Lo sgarbo a Mattarella che Nordio non perdona alla Cassazione

“Incredulo” sin dal primo momento della diffusione di un lungo documento critico dell’Ufficio Massimario della Corte di Cassazione sulla legge della sicurezza appena approvata dalle Camere convertendone il decreto, il ministro della Giustizia Carlo Nordio ha voluto tornare sull’argomento in una intervista al Messaggero. Peraltro successiva a due della “grandissima magistrata e mia amica” -ha precisato il Guardasigilli- Margherita Cassano, prima presidente uscente della Corte di Cassazione. Che, stupita della meraviglia dell’amico, presumendosi la reciprocità del rapporto rivelato da Nordio, aveva difeso a spada tratta, parlandone al Corriere della Sera e alla Stampa, quel documento per i suoi aspetti non giurisdizionali ma analitici, finalizzati solo a fornire elementi di valutazione dentro e fuori la Cassazione.

         Nordio ha opposto a questa visione del documento e, più in generale, dell’accaduto una valutazione spietatamente -direi- politica, nel ruolo di governo che ricopre, e giuridica nel ruolo a lungo esercitato di magistrato. E ha continuato a vedere nelle critiche formulate da un ufficio pur non giurisdizionale, ripeto, della Cassazione una sostanziale invasione di campo. Di più, uno sgarbo -una “irriverenza”, ha detto- al presidente della Repubblica, nonché presidente del Consiglio Superiore della Magistratura. E un “oltraggio” al Parlamento.
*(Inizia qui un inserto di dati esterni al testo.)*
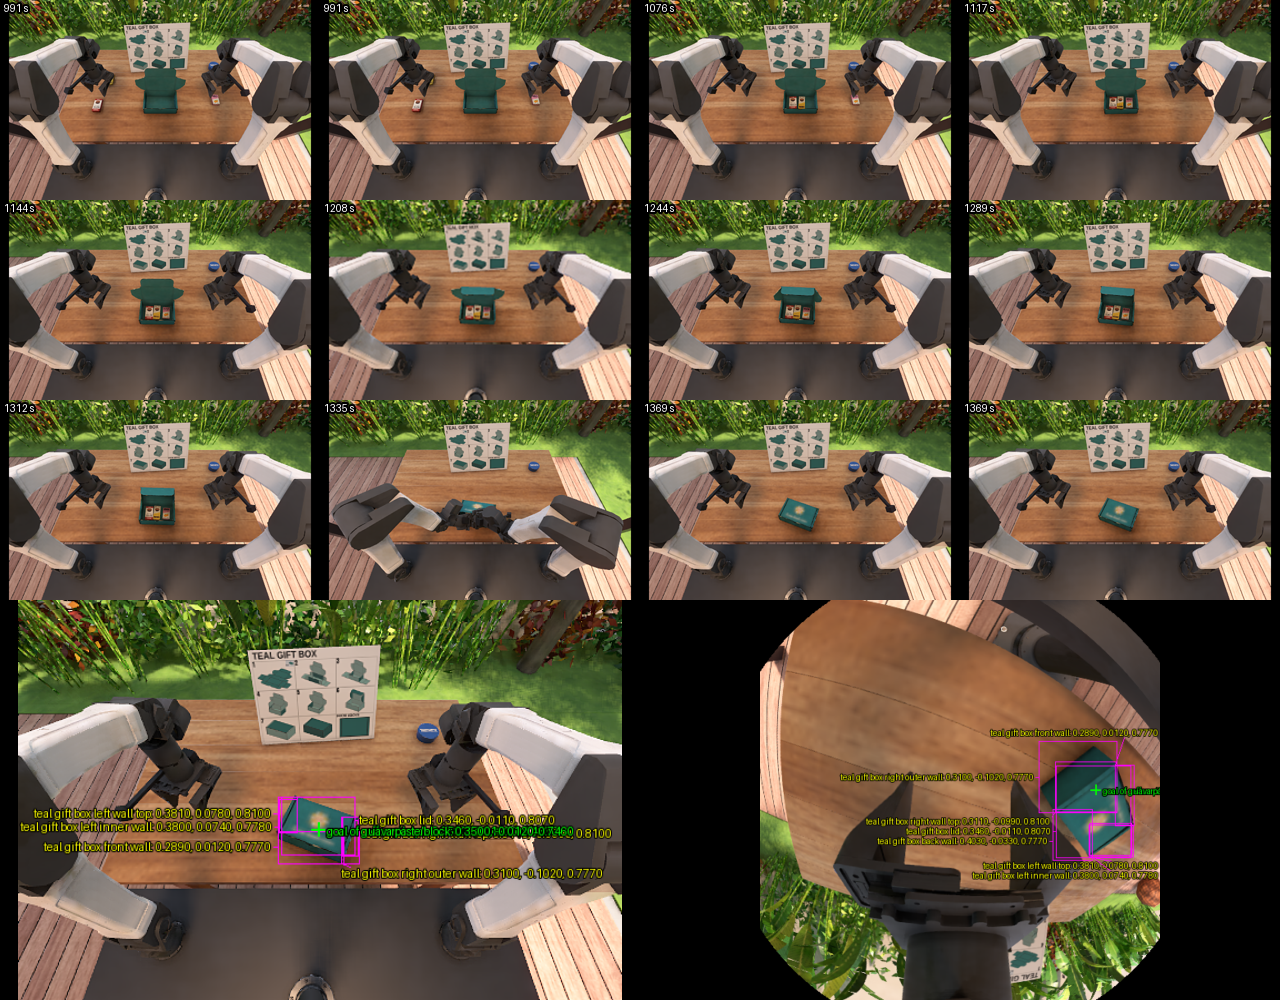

         Uno sgarbo al Capo dello Stato, che non aveva ravvisato nel decreto legge sottoposto alla sua firma quella mancanza dei requisiti di necessità e urgenza lamentata invece nel documento del Massimario della Cassazione. Documento peraltro definito “della Cassazione”, direttamente, dalla segretaria del Pd Elly Schlein imbracciandolo come un’arma in un salotto televisivo contro il governo.

         Certo, la valutazione del capo dello Stato non pregiudica le prerogative della Corte Costituzionale, titolare esclusiva del giudizio di legittimità di una legge. Esclusiva rispetto ad ogni altro organo, e tanto più di un “ufficio” d’archivio, di analisi, di studio della pur Suprema Corte di Cassazione. Che è tenuto quanto meno al rispetto, ripeto, delle valutazioni del presidente della Repubblica, peraltro decisive per il percorso di un decreto legge e per la promulgazione ed applicabilità di qualsiasi legge.

         L’oltraggio del Parlamento lamentato dal ministro della Giustizia non è meno inquietante della “irriverenza” verso il Presidente della Repubblica. Un oltraggio che è poi il sottofondo -perché negarlo?- della contestazione di carattere persino sindacale del Parlamento – con scioperi e simili- alla prese legittime con altrettanto legittime proposte di riforma costituzionale, sulla separazione delle carriere giudiziarie e altro. A proposito della quale riforma sarebbe interessante sapere se non esiste già un documento di analisi riservatale dall’Ufficio del Massimario della Cassazione, o della Cassazione tout court, come dice -ripeto- la segretaria del principale partito di opposizione.